The Board looks forward to building on the momentum gathered since our last fundraise in July 2020 and are already well progressed on a number of potential opportunities. In addition, our investment internally, particularly on IT infrastructure will allows us to capture further margin on existing acquisitions and more easily integrate future M&A."

 

For further information:   

Frenkel Topping Group plc

www.frenkeltoppinggroup.co.uk

Richard Fraser, Chief Executive Officer

Tel: 0161 886 8000

 

 


finnCap Ltd

Tel: 020 7220 0500

Carl Holmes/James Thompson/Milesh Hindocha (Corporate Finance)

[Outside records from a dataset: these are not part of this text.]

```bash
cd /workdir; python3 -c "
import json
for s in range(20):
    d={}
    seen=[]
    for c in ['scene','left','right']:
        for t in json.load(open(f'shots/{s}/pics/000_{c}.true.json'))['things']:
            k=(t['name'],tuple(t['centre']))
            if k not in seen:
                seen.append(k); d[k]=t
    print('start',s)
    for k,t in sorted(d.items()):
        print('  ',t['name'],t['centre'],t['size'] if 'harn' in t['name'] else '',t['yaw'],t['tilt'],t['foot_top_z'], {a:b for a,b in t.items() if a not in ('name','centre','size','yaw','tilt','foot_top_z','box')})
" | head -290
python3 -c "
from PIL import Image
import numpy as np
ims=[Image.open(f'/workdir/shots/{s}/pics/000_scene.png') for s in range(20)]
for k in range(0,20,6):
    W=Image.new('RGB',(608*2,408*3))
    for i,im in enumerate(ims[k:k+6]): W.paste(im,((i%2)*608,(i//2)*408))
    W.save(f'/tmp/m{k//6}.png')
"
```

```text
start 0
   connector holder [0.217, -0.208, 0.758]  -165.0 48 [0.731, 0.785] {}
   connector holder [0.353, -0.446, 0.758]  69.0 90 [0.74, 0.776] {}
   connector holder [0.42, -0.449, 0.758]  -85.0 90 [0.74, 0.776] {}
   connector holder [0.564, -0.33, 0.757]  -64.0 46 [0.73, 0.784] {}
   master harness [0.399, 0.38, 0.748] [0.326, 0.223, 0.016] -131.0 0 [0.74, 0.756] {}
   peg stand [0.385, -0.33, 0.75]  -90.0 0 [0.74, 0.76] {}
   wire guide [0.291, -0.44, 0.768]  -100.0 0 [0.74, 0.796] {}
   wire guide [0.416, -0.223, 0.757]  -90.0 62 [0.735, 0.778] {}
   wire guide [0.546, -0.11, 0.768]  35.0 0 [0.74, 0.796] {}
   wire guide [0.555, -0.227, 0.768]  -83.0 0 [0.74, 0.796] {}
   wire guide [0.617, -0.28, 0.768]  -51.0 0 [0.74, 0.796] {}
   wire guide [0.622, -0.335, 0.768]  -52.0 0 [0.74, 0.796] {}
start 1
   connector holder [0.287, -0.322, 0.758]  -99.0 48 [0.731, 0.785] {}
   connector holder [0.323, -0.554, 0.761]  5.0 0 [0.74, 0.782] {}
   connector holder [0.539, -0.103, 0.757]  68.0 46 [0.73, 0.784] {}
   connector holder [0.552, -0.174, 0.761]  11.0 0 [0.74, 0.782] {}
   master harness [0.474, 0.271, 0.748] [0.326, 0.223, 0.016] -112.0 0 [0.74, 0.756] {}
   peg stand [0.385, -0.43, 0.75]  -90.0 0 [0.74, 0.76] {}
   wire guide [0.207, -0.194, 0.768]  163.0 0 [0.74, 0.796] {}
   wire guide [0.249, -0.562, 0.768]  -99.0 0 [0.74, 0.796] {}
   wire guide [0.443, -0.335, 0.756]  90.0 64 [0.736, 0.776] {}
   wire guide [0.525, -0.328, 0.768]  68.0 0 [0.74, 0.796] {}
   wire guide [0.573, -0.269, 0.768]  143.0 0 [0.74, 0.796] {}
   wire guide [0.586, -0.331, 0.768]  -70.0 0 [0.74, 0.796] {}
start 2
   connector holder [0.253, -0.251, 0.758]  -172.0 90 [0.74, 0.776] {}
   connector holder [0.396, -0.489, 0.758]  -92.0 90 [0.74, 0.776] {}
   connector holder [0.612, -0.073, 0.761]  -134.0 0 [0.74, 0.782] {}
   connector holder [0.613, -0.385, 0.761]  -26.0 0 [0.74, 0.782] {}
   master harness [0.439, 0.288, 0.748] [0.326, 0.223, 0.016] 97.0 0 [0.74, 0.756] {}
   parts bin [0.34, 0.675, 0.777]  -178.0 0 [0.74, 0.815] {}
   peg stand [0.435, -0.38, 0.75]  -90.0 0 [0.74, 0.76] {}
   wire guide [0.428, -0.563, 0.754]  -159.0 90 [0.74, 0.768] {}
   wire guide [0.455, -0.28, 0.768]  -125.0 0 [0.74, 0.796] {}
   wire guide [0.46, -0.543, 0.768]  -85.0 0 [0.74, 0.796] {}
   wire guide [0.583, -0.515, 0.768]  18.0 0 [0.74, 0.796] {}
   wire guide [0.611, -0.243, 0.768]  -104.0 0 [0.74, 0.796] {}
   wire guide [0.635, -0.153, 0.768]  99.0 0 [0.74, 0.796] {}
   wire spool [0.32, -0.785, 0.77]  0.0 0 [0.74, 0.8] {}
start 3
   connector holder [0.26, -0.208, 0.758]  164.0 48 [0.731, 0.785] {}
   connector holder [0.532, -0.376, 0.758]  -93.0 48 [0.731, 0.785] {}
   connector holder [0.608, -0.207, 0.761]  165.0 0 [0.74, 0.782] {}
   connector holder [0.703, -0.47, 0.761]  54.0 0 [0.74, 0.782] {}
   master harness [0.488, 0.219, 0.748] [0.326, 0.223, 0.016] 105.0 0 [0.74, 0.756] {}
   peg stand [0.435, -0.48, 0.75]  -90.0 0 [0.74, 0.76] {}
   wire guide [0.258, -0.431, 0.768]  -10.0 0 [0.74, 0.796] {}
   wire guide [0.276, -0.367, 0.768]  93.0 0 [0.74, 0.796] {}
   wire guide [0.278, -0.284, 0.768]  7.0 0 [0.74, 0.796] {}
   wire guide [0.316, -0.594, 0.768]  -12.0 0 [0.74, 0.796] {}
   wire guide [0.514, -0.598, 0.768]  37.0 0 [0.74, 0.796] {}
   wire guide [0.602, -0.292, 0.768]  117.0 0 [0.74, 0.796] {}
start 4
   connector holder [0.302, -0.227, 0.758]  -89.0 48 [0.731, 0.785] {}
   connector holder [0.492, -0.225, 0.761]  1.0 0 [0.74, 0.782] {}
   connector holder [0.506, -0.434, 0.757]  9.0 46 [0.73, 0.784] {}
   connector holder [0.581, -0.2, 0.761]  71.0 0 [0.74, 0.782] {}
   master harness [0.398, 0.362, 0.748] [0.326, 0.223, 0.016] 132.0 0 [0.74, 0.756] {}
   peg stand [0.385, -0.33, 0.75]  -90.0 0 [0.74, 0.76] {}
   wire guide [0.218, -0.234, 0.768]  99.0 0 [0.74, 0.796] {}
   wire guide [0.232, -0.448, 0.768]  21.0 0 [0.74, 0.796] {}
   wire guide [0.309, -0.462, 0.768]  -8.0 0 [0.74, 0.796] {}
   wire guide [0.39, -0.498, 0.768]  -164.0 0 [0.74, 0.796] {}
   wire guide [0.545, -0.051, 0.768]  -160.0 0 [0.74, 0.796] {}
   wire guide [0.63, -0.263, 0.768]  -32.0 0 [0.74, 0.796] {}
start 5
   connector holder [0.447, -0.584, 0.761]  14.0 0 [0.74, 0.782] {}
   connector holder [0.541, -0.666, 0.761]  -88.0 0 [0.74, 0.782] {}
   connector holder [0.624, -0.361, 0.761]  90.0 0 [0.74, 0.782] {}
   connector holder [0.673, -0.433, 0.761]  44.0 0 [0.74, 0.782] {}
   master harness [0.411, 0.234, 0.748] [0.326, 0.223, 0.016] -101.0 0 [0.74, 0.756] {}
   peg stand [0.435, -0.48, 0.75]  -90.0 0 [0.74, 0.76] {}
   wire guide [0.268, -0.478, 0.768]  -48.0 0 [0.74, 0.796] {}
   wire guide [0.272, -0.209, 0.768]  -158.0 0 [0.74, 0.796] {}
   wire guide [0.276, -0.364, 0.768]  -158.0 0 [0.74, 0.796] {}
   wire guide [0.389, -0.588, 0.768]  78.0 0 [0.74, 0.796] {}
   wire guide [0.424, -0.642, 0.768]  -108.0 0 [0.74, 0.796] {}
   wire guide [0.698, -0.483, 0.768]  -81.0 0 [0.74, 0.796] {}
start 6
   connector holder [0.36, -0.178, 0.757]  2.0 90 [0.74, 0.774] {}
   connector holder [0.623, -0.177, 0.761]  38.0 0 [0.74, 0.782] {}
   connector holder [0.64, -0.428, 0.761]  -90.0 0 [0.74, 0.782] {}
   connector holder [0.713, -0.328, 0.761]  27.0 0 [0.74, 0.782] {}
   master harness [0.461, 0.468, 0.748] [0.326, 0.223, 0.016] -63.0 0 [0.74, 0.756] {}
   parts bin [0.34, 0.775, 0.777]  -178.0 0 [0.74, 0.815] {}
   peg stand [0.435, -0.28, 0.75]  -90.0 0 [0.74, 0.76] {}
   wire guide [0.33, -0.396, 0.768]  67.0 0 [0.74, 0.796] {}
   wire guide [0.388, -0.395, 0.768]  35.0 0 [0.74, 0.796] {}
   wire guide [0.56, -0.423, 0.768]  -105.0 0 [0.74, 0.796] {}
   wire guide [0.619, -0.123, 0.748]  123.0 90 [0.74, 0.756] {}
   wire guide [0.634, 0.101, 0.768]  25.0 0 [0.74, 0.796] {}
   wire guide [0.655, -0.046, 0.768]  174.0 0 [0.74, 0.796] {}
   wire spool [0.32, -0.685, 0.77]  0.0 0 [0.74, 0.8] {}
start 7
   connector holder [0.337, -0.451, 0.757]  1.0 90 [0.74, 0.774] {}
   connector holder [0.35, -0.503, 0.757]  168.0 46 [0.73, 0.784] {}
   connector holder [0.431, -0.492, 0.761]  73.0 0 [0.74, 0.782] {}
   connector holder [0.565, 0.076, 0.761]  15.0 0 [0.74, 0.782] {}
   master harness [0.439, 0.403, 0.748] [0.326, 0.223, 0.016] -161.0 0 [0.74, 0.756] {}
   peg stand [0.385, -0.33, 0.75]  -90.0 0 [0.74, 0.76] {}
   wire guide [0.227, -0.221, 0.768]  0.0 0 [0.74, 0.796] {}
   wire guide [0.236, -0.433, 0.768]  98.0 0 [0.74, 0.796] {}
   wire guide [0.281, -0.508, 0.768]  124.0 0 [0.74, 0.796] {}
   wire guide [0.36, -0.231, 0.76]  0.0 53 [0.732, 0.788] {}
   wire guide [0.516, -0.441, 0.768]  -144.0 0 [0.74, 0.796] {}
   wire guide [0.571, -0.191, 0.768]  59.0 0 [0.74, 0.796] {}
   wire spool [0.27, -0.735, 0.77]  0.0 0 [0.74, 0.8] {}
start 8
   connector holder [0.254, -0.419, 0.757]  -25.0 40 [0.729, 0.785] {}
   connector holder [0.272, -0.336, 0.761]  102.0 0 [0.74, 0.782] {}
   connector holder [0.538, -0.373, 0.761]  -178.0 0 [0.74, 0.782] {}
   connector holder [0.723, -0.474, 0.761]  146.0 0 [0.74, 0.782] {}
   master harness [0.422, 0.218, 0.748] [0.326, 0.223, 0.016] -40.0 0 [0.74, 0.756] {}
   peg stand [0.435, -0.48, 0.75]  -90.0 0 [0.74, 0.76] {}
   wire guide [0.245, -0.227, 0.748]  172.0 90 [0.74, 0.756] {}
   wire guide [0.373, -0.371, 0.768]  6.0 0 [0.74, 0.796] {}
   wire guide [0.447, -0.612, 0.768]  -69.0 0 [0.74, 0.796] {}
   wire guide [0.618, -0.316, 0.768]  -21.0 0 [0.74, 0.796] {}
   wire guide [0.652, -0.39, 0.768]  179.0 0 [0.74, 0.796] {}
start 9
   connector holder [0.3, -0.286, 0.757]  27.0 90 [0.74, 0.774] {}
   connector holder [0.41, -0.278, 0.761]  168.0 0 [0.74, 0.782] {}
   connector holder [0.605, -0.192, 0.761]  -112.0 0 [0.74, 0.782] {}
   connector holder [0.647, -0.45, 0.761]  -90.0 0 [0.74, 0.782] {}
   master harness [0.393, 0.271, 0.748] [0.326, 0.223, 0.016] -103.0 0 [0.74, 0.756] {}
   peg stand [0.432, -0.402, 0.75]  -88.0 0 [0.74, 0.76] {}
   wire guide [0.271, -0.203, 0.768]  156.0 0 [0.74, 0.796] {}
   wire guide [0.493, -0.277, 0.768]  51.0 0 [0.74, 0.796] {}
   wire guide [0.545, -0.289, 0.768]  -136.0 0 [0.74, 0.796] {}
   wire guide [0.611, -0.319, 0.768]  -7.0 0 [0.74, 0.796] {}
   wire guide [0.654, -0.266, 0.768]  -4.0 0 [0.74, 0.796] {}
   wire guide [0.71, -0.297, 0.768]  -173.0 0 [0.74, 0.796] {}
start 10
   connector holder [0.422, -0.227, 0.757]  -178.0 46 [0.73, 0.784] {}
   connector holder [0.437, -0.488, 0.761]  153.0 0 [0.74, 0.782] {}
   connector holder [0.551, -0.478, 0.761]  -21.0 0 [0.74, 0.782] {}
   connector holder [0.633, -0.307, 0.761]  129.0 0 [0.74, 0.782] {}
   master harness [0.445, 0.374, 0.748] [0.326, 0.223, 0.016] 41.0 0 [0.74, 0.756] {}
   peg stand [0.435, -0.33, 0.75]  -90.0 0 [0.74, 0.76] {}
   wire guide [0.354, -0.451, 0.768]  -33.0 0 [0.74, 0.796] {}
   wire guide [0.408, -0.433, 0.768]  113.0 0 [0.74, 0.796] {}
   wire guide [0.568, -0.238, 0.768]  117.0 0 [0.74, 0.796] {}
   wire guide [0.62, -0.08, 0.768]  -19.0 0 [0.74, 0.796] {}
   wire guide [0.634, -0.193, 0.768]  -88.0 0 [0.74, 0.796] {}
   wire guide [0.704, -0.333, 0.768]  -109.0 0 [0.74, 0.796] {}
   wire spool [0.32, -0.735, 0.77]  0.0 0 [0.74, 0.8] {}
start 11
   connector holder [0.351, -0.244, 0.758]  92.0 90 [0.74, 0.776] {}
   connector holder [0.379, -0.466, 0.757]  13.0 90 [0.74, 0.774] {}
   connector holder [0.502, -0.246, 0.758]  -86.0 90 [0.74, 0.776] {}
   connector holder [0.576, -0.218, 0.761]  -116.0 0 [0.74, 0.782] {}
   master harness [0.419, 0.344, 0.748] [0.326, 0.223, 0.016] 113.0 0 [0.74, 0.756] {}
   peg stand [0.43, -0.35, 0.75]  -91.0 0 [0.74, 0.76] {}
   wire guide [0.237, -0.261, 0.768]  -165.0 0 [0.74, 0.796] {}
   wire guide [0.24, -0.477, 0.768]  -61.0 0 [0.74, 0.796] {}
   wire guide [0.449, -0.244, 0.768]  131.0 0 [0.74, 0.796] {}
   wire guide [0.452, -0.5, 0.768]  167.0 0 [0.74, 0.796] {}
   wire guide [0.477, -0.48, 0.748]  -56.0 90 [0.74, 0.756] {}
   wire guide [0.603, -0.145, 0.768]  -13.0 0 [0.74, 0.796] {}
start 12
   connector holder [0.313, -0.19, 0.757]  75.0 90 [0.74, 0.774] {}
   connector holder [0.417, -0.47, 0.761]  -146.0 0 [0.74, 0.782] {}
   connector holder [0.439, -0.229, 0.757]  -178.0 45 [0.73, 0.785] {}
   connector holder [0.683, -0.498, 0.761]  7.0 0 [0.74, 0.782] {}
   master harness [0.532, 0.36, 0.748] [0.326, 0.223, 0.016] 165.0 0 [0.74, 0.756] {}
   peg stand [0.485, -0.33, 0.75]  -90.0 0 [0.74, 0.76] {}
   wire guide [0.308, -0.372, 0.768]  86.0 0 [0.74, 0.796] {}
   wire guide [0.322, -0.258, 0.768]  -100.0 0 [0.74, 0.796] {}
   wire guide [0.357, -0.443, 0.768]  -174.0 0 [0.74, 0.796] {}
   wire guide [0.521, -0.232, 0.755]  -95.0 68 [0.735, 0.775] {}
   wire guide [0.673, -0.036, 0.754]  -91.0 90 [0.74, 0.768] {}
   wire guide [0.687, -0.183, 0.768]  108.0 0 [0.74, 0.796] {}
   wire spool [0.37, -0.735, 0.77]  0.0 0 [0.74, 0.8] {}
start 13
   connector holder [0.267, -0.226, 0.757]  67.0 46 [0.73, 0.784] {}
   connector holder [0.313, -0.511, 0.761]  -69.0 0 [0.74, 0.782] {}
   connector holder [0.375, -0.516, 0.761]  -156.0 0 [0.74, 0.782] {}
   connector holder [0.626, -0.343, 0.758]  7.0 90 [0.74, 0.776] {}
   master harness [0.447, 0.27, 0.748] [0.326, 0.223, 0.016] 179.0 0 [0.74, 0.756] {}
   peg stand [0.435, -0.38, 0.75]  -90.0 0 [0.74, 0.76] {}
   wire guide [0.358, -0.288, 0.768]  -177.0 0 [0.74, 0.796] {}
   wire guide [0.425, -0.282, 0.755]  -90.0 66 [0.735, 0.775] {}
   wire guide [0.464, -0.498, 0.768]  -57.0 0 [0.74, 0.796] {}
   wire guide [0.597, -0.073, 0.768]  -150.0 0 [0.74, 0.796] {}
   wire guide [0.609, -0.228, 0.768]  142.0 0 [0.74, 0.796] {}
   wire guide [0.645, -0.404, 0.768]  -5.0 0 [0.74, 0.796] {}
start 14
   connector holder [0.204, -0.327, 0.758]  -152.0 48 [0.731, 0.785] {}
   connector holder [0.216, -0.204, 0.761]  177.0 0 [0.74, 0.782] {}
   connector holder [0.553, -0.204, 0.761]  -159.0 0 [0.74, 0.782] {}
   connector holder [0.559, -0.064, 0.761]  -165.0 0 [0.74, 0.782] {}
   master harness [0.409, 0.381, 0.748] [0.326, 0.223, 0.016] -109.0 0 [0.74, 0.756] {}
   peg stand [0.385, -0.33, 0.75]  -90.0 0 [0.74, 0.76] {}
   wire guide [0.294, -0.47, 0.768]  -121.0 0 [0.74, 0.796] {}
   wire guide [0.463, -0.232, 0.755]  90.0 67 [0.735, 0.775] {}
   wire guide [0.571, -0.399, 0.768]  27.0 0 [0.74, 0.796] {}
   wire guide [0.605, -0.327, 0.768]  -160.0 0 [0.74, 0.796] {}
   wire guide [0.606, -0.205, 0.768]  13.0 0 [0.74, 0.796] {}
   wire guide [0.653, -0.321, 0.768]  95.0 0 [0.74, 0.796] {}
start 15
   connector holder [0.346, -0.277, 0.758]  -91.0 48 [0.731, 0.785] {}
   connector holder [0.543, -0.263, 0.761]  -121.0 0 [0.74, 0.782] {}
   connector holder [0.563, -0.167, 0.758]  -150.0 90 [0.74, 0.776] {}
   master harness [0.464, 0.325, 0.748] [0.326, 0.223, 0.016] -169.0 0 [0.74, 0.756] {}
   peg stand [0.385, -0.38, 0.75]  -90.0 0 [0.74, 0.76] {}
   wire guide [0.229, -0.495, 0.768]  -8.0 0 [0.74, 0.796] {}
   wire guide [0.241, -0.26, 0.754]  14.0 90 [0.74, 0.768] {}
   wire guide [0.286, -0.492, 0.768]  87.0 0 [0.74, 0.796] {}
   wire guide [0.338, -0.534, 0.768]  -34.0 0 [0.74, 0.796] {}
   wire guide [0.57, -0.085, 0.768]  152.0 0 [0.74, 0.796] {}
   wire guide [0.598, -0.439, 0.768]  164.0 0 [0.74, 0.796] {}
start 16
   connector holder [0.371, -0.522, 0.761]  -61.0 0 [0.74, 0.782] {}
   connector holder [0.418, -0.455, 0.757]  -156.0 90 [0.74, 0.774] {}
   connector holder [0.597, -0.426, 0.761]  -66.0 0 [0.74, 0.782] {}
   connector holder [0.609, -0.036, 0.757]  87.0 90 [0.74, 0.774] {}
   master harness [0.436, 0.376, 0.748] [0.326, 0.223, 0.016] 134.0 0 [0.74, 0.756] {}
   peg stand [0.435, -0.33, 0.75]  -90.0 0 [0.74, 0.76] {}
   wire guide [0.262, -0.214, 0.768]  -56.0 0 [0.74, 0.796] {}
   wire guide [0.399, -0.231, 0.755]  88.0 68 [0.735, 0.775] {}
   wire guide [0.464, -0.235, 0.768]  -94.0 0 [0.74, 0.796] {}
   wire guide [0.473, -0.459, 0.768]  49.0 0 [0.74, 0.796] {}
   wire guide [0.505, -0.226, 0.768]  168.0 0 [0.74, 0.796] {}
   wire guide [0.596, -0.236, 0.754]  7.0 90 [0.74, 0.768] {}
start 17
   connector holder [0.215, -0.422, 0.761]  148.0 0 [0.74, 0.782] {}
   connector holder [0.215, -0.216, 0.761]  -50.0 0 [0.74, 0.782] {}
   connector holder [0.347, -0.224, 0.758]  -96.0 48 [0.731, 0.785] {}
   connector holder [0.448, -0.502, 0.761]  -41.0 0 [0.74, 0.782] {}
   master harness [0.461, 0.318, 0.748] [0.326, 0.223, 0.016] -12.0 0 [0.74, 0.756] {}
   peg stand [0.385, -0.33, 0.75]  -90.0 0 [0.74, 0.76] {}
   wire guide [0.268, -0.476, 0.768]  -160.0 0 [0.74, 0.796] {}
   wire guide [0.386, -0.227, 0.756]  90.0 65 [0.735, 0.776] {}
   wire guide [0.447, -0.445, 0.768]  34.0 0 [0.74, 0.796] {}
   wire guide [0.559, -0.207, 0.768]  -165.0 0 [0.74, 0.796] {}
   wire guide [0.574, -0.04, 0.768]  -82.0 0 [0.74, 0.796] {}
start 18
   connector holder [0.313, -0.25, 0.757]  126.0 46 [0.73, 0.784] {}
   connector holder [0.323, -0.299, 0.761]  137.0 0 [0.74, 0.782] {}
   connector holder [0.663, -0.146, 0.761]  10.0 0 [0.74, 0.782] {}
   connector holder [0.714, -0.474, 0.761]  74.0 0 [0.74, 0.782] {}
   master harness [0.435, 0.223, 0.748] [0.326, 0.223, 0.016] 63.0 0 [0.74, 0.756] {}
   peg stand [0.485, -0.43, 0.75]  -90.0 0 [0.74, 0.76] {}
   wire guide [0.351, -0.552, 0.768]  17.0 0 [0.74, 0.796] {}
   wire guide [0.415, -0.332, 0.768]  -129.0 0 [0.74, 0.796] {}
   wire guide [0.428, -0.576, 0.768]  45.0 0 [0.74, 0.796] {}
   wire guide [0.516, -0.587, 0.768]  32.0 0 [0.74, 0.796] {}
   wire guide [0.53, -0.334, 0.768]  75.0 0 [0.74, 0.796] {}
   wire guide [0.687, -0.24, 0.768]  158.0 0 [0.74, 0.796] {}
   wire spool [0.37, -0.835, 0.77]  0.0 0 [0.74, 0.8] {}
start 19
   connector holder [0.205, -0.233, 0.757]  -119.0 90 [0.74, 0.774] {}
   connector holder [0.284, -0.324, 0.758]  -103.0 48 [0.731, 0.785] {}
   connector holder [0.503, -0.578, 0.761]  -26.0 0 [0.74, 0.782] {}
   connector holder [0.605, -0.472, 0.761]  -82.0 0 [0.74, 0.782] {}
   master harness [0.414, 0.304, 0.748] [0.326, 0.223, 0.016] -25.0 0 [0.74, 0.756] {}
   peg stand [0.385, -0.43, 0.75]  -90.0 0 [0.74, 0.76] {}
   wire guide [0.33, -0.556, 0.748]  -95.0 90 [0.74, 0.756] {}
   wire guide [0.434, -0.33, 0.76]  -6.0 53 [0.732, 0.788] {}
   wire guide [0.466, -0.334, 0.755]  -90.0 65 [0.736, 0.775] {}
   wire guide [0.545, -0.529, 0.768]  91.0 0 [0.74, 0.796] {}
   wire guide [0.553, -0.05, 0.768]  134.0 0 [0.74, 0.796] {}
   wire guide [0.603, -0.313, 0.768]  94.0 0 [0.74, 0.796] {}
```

Tim Redfern / Richard Chambers (ECM)


 

Additional Information

 

EXPECTED TIMETABLE OF PRINCIPAL EVENTS

 

 


2022

 

Announcement of the Bookbuild

2.45 p.m. on 5 July 2022

Placing Results Announcement

7.00 a.m. on 6 July 2022

Publication of the Circular

6 July 2022

Admission and commencement of dealings in the First Placing Shares

8.00 a.m. on 11 July 2022

Expected date for CREST accounts to be credited in respect of the First Placing Shares

As soon as possible after admission on 11 July 2022

Where applicable, expected date for dispatch of share certificates in respect of the First Placing Shares

By 15 July 2022

Latest time and date for receipt of Forms of Proxy for the General Meeting*

11.00 a.m. on 27 July 2022

General Meeting*

11.00 a.m. on 29 July 2022

Admission and commencement of dealings in the Second Placing Shares

8.00 a.m. on 1 August 2022

Expected date for CREST accounts to be credited in respect of the Second Placing Shares

As soon as possible after admission on 1 August 2022

Where applicable, expected date for dispatch of share certificates in respect of the Second Placing Shares

By 5 August 2022

 

 

Notes

 

1.     Some of the times and dates above are indicative only and it any of the details contained in the timetable above should change, the revised times and dates will be notified to Shareholders by means of an announcement through a Regulatory Information Service.

 

2.     All of the above times refer to London time unless otherwise stated

 

3.     Events listed in the above timetable following the General Meeting are conditional on the passing of the Resolutions at the General Meeting.

 

* Assuming the Circular is posted on 6 July 2022.